How being a good leader in business can translate to being a good partner in marriage.

I made a note a while back, maybe even a year ago, in the hodgepodge of notebooks I keep for the next story I’m working on. Each of us privately tending to our own decay. Our bodies, even in marriage, are such a private affair.

I have bad eyes. Genetic. So many surgeries. I also have an outrageously high, statistically significant risk of getting breast cancer. Recently, I looked into the abyss of genetic testing for the cancer bit. I decided not to. My decision came after much conferring with experts, my husband Hal being one of them. He is an expert on me.

And more recently I had another scare with my eyes. I won’t go into the boring details, but there were scary tests and talk of tumors and vascular anomalies inside my head. All is good. But that’s not the point. The point of this story is that I engaged with the personal of this really scary moment the way I would engage with a business hurdle, and it gave me tremendous perspective.

I decided not to just think good thoughts and trust that everything would be ok. I also made a pact with myself not to just worry about the worst case scenarios and hyperventilate.

I looked forward to a bad outcome and put together a team that I would literally trust with my life, knowing they would help get Hal and I through it. I spoke to everyone before there was a problem, and mapped out what could happen and how it would go down if there was a problem. Just like I would on a project.

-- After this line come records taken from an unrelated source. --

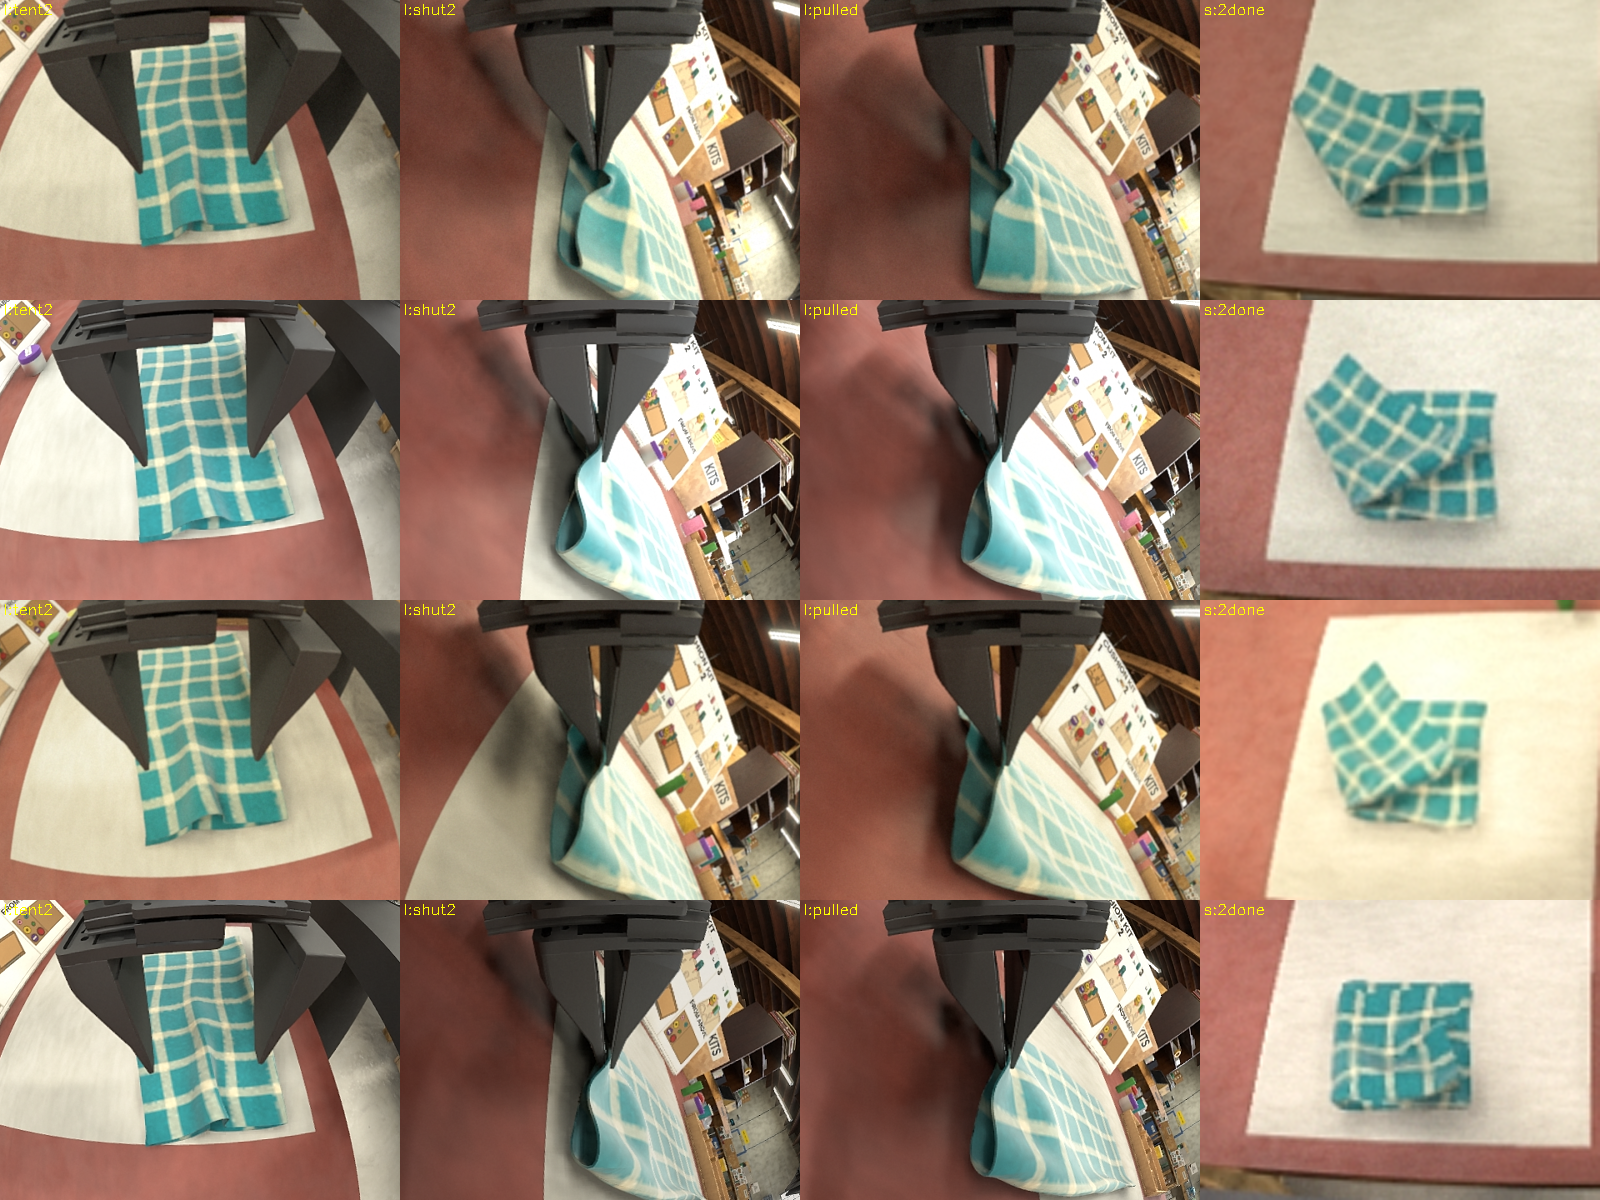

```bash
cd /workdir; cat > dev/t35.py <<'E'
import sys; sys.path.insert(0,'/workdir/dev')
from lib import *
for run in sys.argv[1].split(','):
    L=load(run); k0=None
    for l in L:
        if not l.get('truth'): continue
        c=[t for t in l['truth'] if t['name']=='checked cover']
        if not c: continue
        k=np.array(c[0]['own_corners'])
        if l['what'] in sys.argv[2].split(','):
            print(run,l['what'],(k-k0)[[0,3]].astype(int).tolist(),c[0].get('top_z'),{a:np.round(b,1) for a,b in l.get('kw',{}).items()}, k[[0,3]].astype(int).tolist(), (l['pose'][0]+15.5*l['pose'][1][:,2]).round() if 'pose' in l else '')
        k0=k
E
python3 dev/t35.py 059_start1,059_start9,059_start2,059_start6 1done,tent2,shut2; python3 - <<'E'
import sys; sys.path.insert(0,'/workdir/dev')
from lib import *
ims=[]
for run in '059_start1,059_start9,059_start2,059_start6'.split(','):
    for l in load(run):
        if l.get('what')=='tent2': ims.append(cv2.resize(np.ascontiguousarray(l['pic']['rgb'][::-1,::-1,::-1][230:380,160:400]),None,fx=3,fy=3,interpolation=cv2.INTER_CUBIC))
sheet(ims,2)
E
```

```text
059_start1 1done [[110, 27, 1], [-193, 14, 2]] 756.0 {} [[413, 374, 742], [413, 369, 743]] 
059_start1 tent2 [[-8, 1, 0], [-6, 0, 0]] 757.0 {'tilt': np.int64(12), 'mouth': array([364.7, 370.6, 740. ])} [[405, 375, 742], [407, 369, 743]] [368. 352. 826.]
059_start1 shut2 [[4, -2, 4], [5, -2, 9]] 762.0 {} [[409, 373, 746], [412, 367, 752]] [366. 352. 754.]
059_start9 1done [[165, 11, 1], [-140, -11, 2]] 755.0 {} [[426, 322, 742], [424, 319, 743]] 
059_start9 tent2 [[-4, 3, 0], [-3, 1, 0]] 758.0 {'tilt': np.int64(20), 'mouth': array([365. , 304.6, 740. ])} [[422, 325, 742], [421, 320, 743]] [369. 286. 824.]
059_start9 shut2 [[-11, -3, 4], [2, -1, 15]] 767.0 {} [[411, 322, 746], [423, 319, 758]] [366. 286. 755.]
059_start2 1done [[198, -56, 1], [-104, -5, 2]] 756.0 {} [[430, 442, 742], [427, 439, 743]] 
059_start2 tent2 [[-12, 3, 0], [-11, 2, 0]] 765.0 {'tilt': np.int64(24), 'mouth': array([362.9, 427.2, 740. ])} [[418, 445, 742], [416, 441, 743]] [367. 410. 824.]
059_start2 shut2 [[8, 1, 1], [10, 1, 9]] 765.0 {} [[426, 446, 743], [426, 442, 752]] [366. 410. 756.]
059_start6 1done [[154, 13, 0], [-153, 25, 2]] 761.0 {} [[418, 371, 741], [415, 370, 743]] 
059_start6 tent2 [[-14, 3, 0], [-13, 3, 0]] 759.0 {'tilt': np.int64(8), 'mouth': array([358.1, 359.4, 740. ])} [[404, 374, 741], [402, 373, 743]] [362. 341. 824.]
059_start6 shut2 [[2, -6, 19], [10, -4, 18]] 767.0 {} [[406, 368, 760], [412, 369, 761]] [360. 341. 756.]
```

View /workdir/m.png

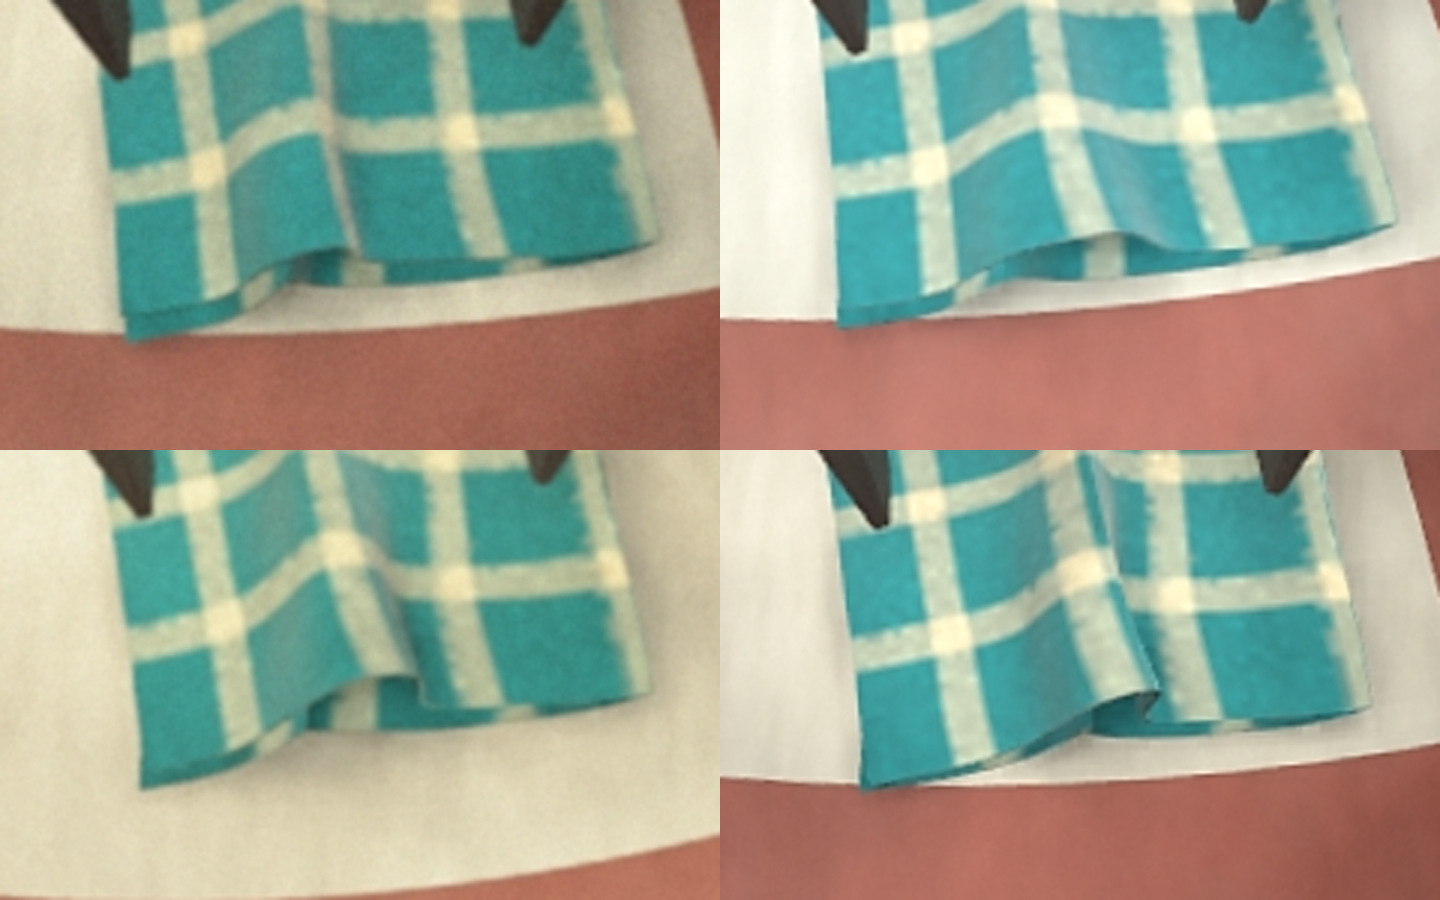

On projects I know that teams like to have “if, then” scenarios planned out. If this happens, then we do that. If that happens… etc. It means that people, including myself, know what to do when the shit hits the fan.

I did this planning for myself, and for my husband. He would be overwhelmed taking care of me and our business. It was simple really: Look forward, put together the team that would be needed to support us. But there’s something funny that happens to us when it’s our own health. There’s an implied weakness to being sick, there’s shame, and hiding. All of this happens when there’s a problem in business, too. But people are trained to be rational, to mitigate, to succession plan.

I’m thrilled there was no shit, and no whirling fan. I’m also thrilled that I’ve learned that there are rational business practices that I’m deeply familiar with that can serve me, my friends and family, and my marriage, in case of emergency.